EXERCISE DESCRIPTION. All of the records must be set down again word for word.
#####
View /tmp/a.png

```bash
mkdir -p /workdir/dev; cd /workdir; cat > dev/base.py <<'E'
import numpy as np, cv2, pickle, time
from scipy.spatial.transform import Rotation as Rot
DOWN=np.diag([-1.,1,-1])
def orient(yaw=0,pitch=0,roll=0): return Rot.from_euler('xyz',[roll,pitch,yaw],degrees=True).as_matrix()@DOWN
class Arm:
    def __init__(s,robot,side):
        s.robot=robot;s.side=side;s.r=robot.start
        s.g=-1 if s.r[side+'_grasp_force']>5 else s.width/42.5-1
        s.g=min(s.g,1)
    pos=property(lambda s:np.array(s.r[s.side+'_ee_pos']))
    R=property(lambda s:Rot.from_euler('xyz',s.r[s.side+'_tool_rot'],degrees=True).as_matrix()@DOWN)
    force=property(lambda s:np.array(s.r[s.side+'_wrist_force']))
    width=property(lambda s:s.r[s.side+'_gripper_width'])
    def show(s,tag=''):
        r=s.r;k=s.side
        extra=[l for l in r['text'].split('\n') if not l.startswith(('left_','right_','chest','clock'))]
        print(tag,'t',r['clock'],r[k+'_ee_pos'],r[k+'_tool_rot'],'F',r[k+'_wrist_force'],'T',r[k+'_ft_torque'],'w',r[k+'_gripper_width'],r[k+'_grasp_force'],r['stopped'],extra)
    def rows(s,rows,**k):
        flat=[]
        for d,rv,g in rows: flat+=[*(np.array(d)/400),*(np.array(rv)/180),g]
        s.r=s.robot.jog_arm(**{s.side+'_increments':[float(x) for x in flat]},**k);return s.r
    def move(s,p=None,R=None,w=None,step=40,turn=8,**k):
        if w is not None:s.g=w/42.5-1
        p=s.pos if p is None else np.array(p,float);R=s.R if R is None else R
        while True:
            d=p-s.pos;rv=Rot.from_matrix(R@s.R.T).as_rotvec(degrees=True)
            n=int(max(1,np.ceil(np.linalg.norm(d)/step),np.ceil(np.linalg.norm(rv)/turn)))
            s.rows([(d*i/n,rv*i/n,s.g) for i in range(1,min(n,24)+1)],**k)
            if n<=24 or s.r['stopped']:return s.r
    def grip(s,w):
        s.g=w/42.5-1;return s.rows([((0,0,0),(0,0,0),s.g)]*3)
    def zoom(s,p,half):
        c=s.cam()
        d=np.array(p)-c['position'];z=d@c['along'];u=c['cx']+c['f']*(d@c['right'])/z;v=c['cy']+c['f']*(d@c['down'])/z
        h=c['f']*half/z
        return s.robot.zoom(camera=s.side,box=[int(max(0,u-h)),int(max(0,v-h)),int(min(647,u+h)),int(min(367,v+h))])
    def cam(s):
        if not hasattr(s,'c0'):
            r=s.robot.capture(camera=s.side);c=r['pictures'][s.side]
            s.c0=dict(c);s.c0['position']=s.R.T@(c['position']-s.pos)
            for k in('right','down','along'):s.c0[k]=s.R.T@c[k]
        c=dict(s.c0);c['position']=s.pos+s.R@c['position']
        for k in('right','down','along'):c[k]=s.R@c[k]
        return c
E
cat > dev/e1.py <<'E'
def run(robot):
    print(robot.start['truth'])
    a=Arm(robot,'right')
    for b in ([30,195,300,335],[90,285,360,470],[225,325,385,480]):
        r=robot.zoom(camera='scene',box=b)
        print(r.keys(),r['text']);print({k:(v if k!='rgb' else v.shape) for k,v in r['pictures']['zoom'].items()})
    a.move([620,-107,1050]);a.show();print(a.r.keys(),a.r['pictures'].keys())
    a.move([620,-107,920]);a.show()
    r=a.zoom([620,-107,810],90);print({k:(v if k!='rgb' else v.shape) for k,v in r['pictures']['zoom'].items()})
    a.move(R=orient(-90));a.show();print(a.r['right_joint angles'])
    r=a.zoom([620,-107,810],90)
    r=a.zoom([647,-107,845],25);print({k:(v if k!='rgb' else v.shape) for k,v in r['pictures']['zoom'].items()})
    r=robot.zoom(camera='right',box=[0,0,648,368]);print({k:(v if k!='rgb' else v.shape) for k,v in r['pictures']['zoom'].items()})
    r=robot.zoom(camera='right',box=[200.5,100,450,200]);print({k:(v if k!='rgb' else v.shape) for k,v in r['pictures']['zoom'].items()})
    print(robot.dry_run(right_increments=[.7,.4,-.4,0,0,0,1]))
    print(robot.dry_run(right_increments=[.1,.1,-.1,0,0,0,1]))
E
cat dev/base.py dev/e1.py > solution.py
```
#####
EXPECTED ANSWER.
View /tmp/a.png

```bash
mkdir -p /workdir/dev; cd /workdir; cat > dev/base.py <<'E'
import numpy as np, cv2, pickle, time
from scipy.spatial.transform import Rotation as Rot
DOWN=np.diag([-1.,1,-1])
def orient(yaw=0,pitch=0,roll=0): return Rot.from_euler('xyz',[roll,pitch,yaw],degrees=True).as_matrix()@DOWN
class Arm:
    def __init__(s,robot,side):
        s.robot=robot;s.side=side;s.r=robot.start
        s.g=-1 if s.r[side+'_grasp_force']>5 else s.width/42.5-1
        s.g=min(s.g,1)
    pos=property(lambda s:np.array(s.r[s.side+'_ee_pos']))
    R=property(lambda s:Rot.from_euler('xyz',s.r[s.side+'_tool_rot'],degrees=True).as_matrix()@DOWN)
    force=property(lambda s:np.array(s.r[s.side+'_wrist_force']))
    width=property(lambda s:s.r[s.side+'_gripper_width'])
    def show(s,tag=''):
        r=s.r;k=s.side
        extra=[l for l in r['text'].split('\n') if not l.startswith(('left_','right_','chest','clock'))]
        print(tag,'t',r['clock'],r[k+'_ee_pos'],r[k+'_tool_rot'],'F',r[k+'_wrist_force'],'T',r[k+'_ft_torque'],'w',r[k+'_gripper_width'],r[k+'_grasp_force'],r['stopped'],extra)
    def rows(s,rows,**k):
        flat=[]
        for d,rv,g in rows: flat+=[*(np.array(d)/400),*(np.array(rv)/180),g]
        s.r=s.robot.jog_arm(**{s.side+'_increments':[float(x) for x in flat]},**k);return s.r
    def move(s,p=None,R=None,w=None,step=40,turn=8,**k):
        if w is not None:s.g=w/42.5-1
        p=s.pos if p is None else np.array(p,float);R=s.R if R is None else R
        while True:
            d=p-s.pos;rv=Rot.from_matrix(R@s.R.T).as_rotvec(degrees=True)
            n=int(max(1,np.ceil(np.linalg.norm(d)/step),np.ceil(np.linalg.norm(rv)/turn)))
            s.rows([(d*i/n,rv*i/n,s.g) for i in range(1,min(n,24)+1)],**k)
            if n<=24 or s.r['stopped']:return s.r
    def grip(s,w):
        s.g=w/42.5-1;return s.rows([((0,0,0),(0,0,0),s.g)]*3)
    def zoom(s,p,half):
        c=s.cam()
        d=np.array(p)-c['position'];z=d@c['along'];u=c['cx']+c['f']*(d@c['right'])/z;v=c['cy']+c['f']*(d@c['down'])/z
        h=c['f']*half/z
        return s.robot.zoom(camera=s.side,box=[int(max(0,u-h)),int(max(0,v-h)),int(min(647,u+h)),int(min(367,v+h))])
    def cam(s):
        if not hasattr(s,'c0'):
            r=s.robot.capture(camera=s.side);c=r['pictures'][s.side]
            s.c0=dict(c);s.c0['position']=s.R.T@(c['position']-s.pos)
            for k in('right','down','along'):s.c0[k]=s.R.T@c[k]
        c=dict(s.c0);c['position']=s.pos+s.R@c['position']
        for k in('right','down','along'):c[k]=s.R@c[k]
        return c
E
cat > dev/e1.py <<'E'
def run(robot):
    print(robot.start['truth'])
    a=Arm(robot,'right')
    for b in ([30,195,300,335],[90,285,360,470],[225,325,385,480]):
        r=robot.zoom(camera='scene',box=b)
        print(r.keys(),r['text']);print({k:(v if k!='rgb' else v.shape) for k,v in r['pictures']['zoom'].items()})
    a.move([620,-107,1050]);a.show();print(a.r.keys(),a.r['pictures'].keys())
    a.move([620,-107,920]);a.show()
    r=a.zoom([620,-107,810],90);print({k:(v if k!='rgb' else v.shape) for k,v in r['pictures']['zoom'].items()})
    a.move(R=orient(-90));a.show();print(a.r['right_joint angles'])
    r=a.zoom([620,-107,810],90)
    r=a.zoom([647,-107,845],25);print({k:(v if k!='rgb' else v.shape) for k,v in r['pictures']['zoom'].items()})
    r=robot.zoom(camera='right',box=[0,0,648,368]);print({k:(v if k!='rgb' else v.shape) for k,v in r['pictures']['zoom'].items()})
    r=robot.zoom(camera='right',box=[200.5,100,450,200]);print({k:(v if k!='rgb' else v.shape) for k,v in r['pictures']['zoom'].items()})
    print(robot.dry_run(right_increments=[.7,.4,-.4,0,0,0,1]))
    print(robot.dry_run(right_increments=[.1,.1,-.1,0,0,0,1]))
E
cat dev/base.py dev/e1.py > solution.py
```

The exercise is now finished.